Tomorrow is the centenary of the war of independence and there is nothing on Irish TV on it.

Prior to the English/Normans Ireland was not a unified country was my point. It was a series of kingdoms.

It was not one state in modern sense in the 11th century because essentially nowhere in the world was a nation-state as per modern definition in the 11th century. But a country is more than a state. We had one language, one Brehon Law, one Gaelic culture and customs, various kings and high kings and meetings of high kings and the concept of Irishness already existed, seeing as the Irish word for the for the descendants of the Norse for example was Gael-Góidil, foreigner-Gael. And as can be seen from letters exchanged between Rory O'Connor and Diarmuid MacMurrough at the time of the Norman Invasions referencing the arrivals of 'armies of foreigners'. That would not have been the case as the various Irish thuatha considered each other as distinct as they considered people from outside the country.

And Ireland was pretty heavily implicated in that imperial ransacking business. 

No it wasn't. That's akin to saying India was implicated was implicated in British Imperialism because some Indians joined the British Army to make a living for themselves. It is invariable the case that when a country gets invaded and colonised that many will see their best chance of survival as getting food and a steady wage by joining the colonised army. That is a result if imperialism and colonialism.

Irish people were in parliament;

A parliament which banned Irish Catholics from attending or voting or taking up any public office until the 1830s and then implemented various property restrictions after Catholic Emancipation to prevent Catholics from voting then on. It was only from the 1870s onwards that's any significant amount of representatives of the Irish people went to Westminster. If you knew your history would know before that it was the preserve of the Anglo-Irish Protestant Ascendancy, the people who were on the ground in this country implementing Britishoppression(And looking at your post history I imagine you identify strongly with that group)

were government ministers and occasional prime ministers. 

Name me one British Minister or Prime Minister from Ireland who was not a member of the Anglo Irish Protestant Ascendancy?

You think William Petty the "2nd Earl of Shelburne" and Arthur Wellesley the "1st Duke of Wellington" were representative of the Irish people.
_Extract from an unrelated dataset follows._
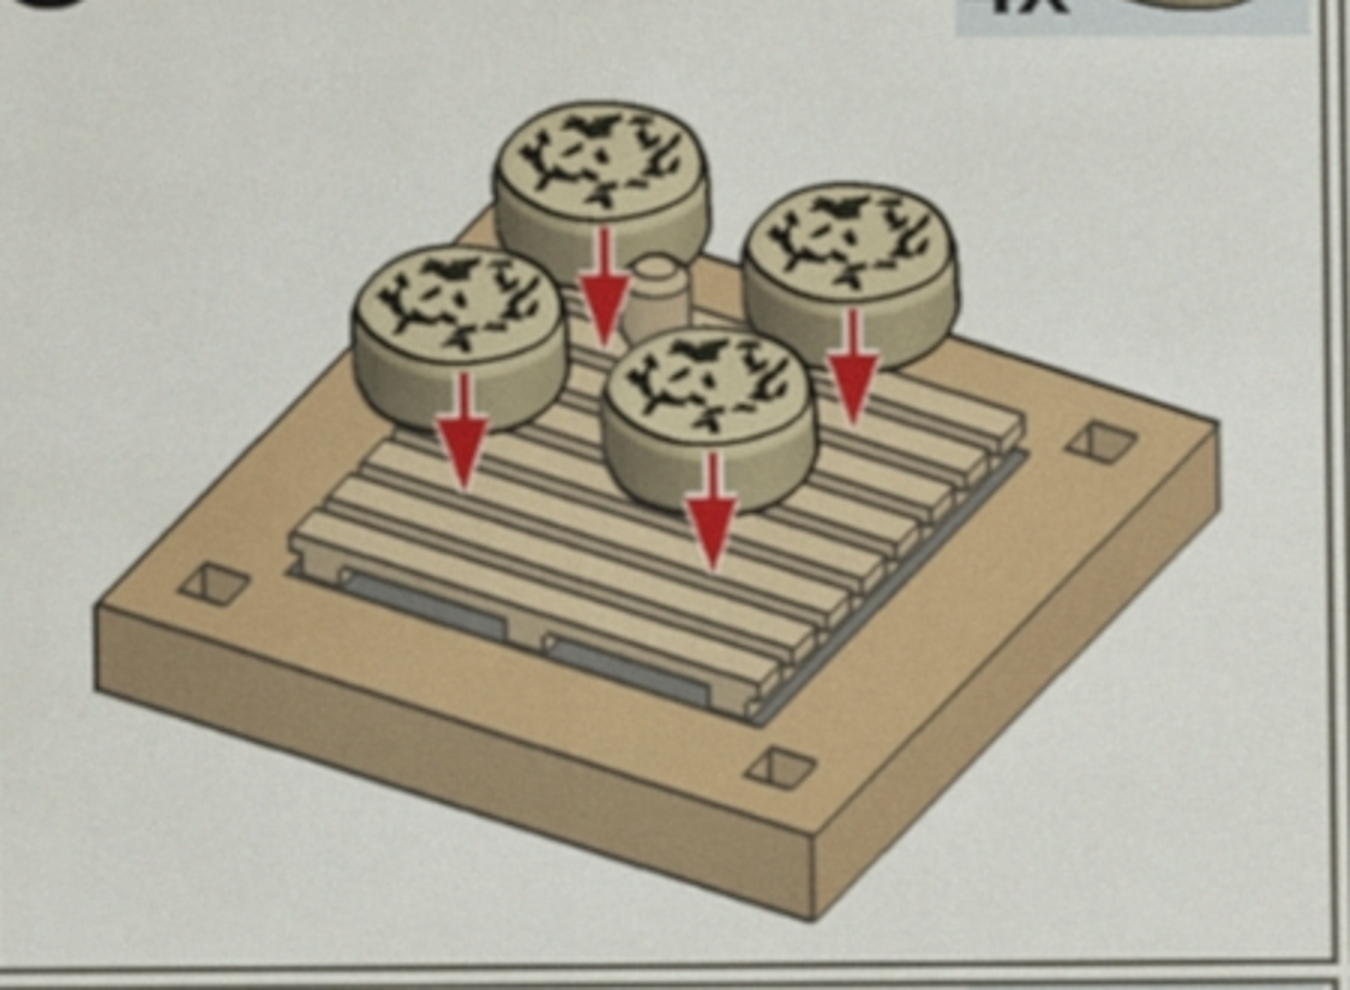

They would not have even have consider themselves Irish in the way the mass of Irish subsistence farmers who rented land from absentee landlords stolen from their ancestors by the ancestors men like the two mentioned above.

Made up a chunk of the senior leadership of the army

I think you will find it was the exact opposite.

Your entire post has been to lay responsibility for the actions of the British and their minions in the Anglo-Irish Protestant Ascendancy at door of the Irish people they invaded, colonialised, stole land off and oppressed.

Would I be correct in saying that you are a Northern Unionist from a Protestant background by any chance?